Raducanu has embodied patriotism before – and can do so again (Photo: BBC)

Much water has passed under the river since, but Raducanu can recreate that heady cocktail of patriotism and sporting success at the Olympic Games, a two-week period where people who never usually care about fencing, swimming, skeet shooting or indeed tennis, suddenly become the biggest fans in the world.

There is the opportunity to perform on the biggest stage too – no one is suggesting Raducanu is about to win gold on what is probably her weakest surface, but were she to string together some victories she would not be the first player to something more than the sum of its parts away from doing well in a tournament without points or prize money.

And then there is the brand opportunity.

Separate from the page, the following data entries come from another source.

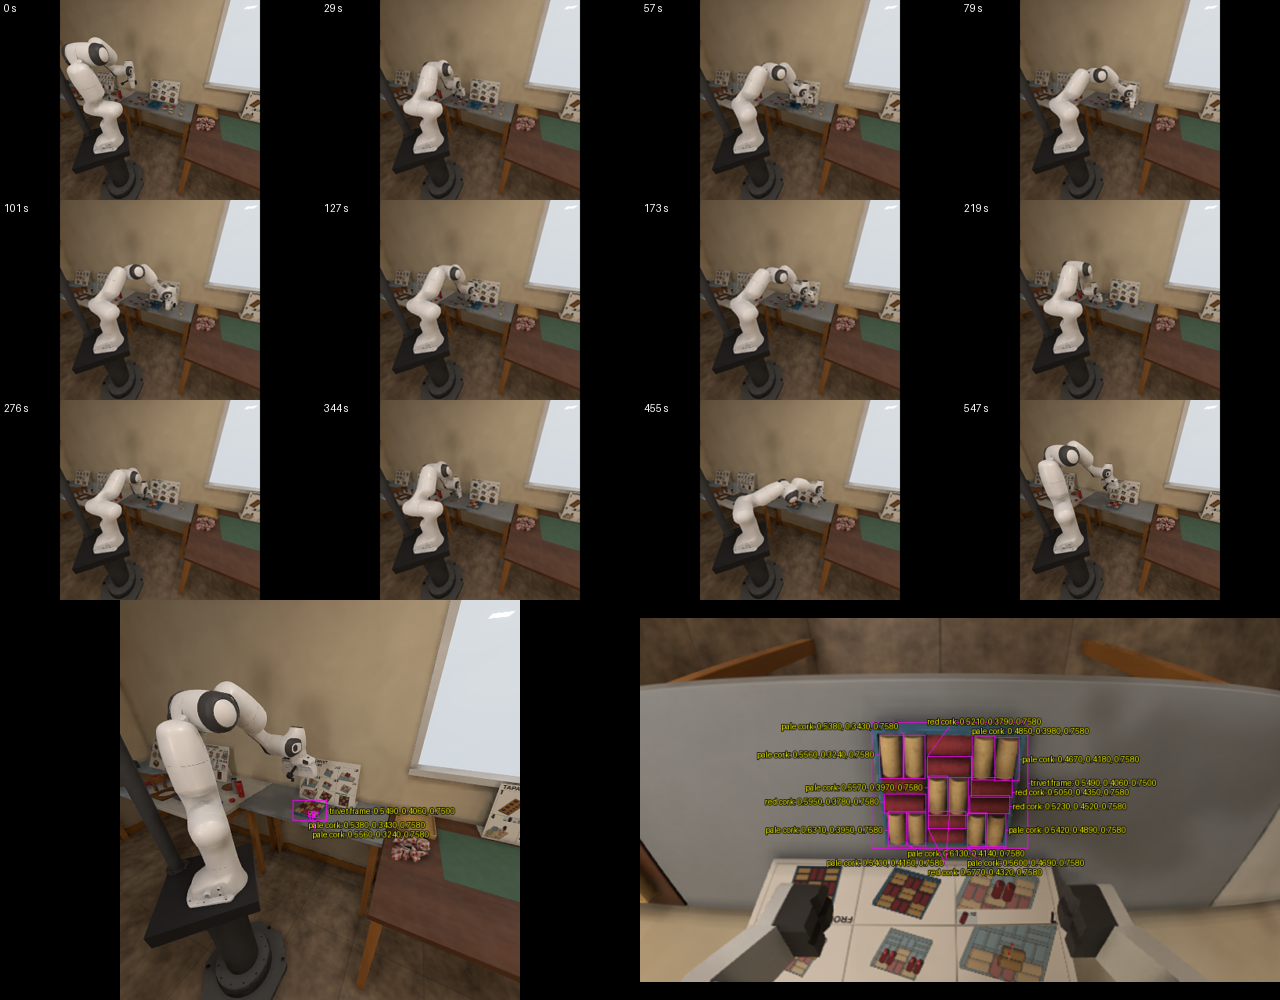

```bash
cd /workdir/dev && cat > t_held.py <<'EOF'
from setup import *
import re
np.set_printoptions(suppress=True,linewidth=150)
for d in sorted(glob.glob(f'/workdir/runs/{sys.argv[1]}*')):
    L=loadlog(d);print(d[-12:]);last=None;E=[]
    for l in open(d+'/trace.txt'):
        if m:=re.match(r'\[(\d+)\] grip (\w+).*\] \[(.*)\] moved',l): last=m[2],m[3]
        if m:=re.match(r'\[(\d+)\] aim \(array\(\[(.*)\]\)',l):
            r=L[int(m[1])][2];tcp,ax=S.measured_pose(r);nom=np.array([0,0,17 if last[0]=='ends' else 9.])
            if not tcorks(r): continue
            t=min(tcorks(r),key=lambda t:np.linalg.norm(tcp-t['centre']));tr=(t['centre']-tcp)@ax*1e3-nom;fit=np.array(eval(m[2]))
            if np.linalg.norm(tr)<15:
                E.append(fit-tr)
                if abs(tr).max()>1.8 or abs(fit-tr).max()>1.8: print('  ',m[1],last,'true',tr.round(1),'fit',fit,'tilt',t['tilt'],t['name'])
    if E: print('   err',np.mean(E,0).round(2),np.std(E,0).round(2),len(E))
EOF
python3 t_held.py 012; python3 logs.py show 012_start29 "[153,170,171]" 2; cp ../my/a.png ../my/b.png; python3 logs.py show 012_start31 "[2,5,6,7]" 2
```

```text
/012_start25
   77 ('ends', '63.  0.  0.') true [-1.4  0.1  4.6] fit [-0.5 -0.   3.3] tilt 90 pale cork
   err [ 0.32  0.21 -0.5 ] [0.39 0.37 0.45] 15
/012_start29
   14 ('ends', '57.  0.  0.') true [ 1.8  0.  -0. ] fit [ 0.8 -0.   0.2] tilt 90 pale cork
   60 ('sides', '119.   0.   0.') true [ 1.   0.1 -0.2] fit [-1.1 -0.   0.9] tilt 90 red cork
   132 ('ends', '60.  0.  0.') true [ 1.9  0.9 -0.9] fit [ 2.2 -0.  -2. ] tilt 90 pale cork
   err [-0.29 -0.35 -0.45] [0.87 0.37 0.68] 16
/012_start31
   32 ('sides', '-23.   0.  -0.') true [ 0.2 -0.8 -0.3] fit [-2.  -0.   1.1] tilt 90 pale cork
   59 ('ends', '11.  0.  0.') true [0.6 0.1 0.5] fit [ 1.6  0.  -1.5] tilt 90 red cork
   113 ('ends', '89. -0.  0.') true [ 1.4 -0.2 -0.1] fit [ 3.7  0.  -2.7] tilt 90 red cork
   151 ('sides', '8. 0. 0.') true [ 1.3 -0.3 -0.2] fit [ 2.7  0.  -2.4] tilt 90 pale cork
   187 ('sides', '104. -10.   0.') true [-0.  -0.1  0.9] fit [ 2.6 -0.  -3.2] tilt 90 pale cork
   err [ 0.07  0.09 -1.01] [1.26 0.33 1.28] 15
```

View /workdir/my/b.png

Some might not like to talk about it, but the Olympics is a stage like no other a chance to get involved with one of the biggest advertising spaces in the world. Raducanu has never shied away from that side of the game – and why should she – and the Games is another chance to strengthen her brand.

Of course, there is no guarantee Raducanu will even be able to recover her ranking enough to qualify, and the protected ranking regulations for the Games are not the same as the tour. She will have to earn enough points to get comfortably back inside the top 100 by the end of the French Open.

And the Games falls at an awkward time of year, on clay courts not long after Wimbledon and just before the hard-court season. But these are just details. If at all she can, Raducanu should look to be there. But the window for getting in has just narrowed a little more.